The landslide struck the La Gabriela district of the town of Bello north of Medellin, just after 1900 GMT. Medellin lies 400 km (250 miles) northwest of Bogota.

"The landslide buried 10 houses, each of then with three stories. Because on Sundays people usually have their family over for lunch, we think that on average there were between 15 and 20 people in each house," Uruena explained.

About 300 residents of the neighborhood rushed to search for missing friends and many tried to help rescuers pull away the rubble, bit by twisted bit.

Antioquia Governor Luis Alfredo Ramos also was on the scene of the tragedy. Medellin lies in a valley and many poorer neighborhoods of sometimes precariously-built houses are stacked up the mountainsides where they are highly vulnerable to heavy weather.

Faced with the dire situation, Colombian President Juan Manuel Santos hurried home from the Ibero-American summit in Mar del Plata in Argentina.

His government was weighing a state of emergency hoping to free up more funds for the country's widespread weather and flood-related damage.

"This is going to cost a lot of money," Santos said referring to overall recovery effort. "Unfortunately, this tragedy has just kept growing."

As of last week, the government estimated weather related damage at more than 300 million dollars -- before the weekend's disasters.

Colombia has been lashed in recent weeks by heavy rains that have left at least 176 people dead and 225 injured, as well as 1.5 million people homeless nationwide.

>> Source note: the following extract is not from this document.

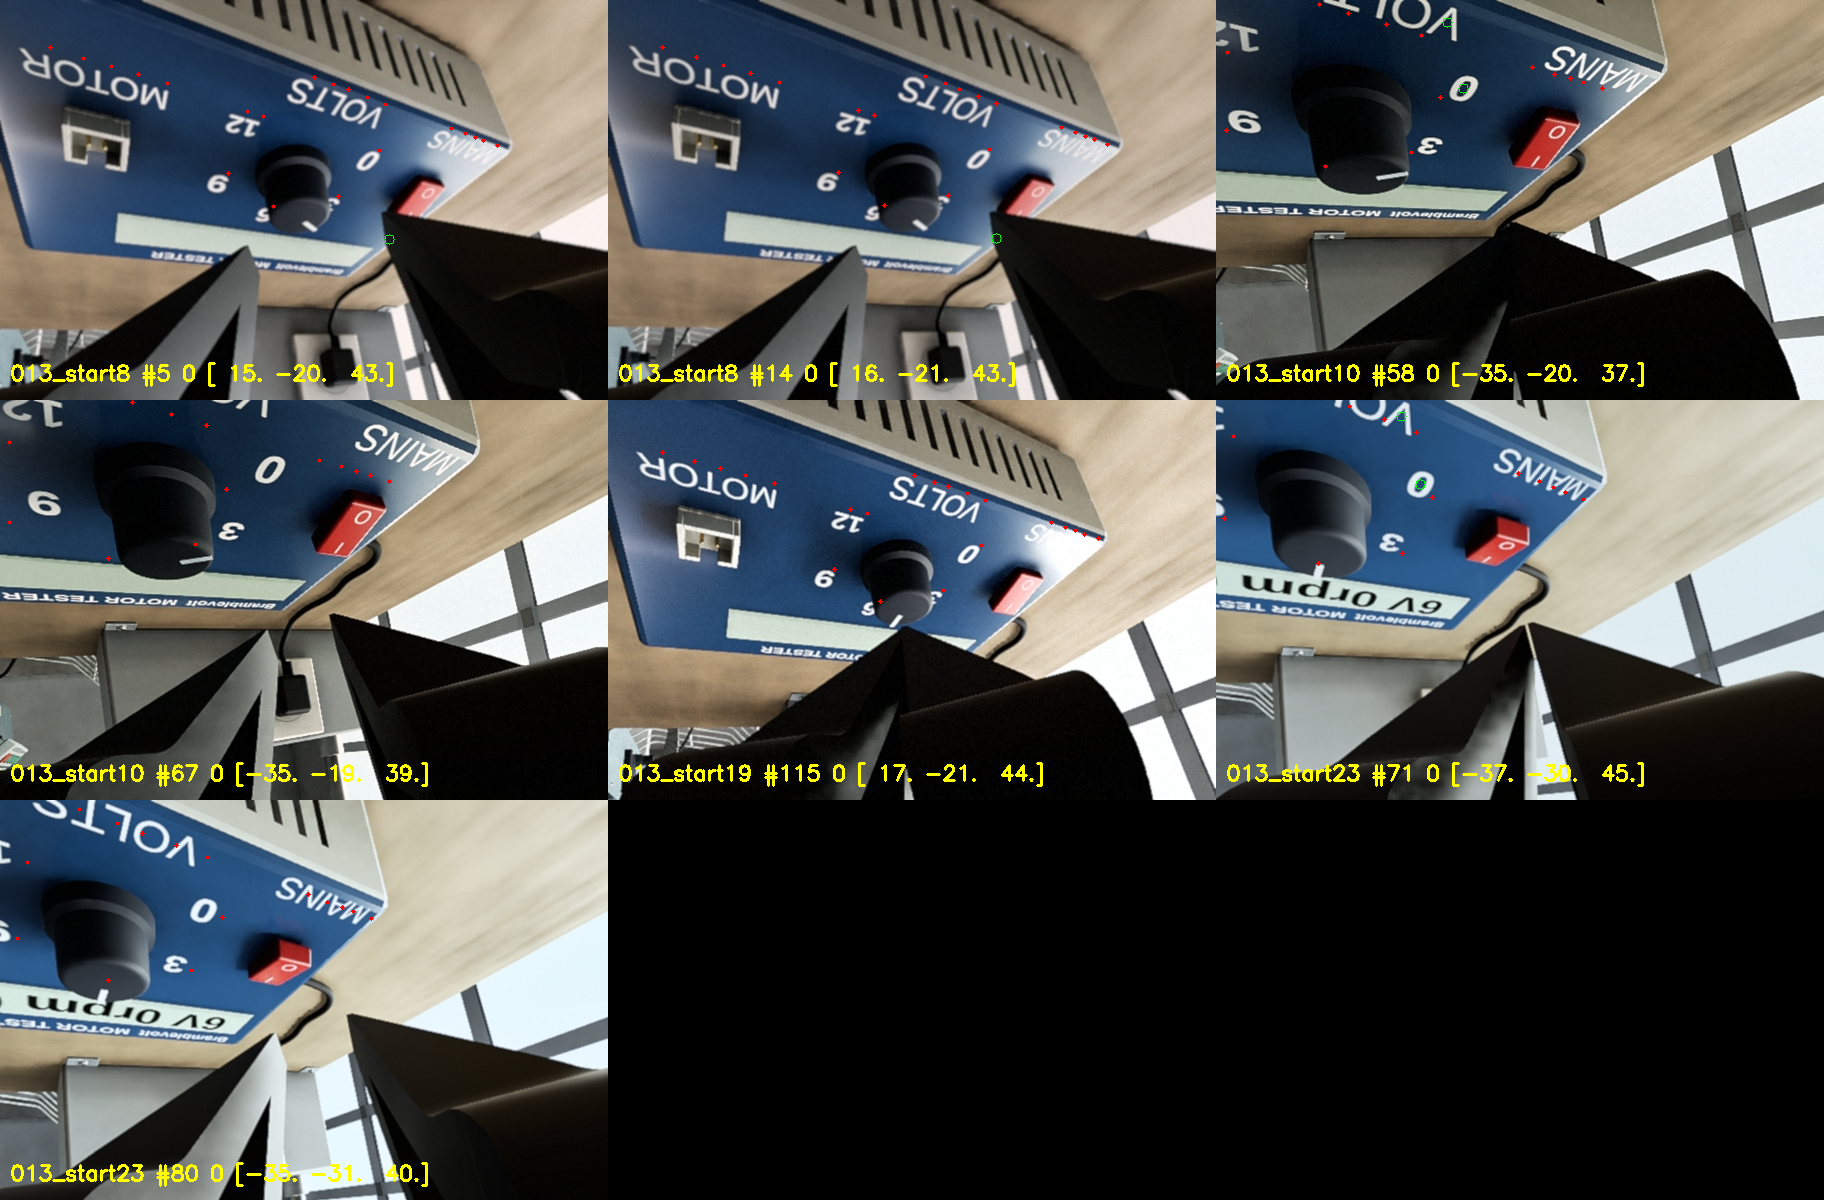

And in neighboring Venezuela to the east, driving rains have triggered flooding and cave-ins that have killed 34 people over the past week and left an estimated 90,000 people homeless nationwide, officials said.

The non-stop storms were being blamed on atmospheric disturbances from La Nina, a phenomenon in which cooler-than-normal water circulates in the Pacific Ocean around the equator.

In Venezuela states of emergency have been declared in four states -- Falcon, the Capital District, Vargas and Miranda. Thousands of people sought help at shelters nationwide.

"We are up to 640 shelters that we have opened, where we have 22,780 families," said Venezuelan Defense Minister Carlos Mata Figueroa.

And Venezuelan President Hugo Chavez said Sunday his government will seize private land and rezone a national park to build new housing for thousands of people made homeless by the worst floods in 40 years.

On Thursday, he authorized funding to build more than 9,000 new housing units in Caracas for flood victims.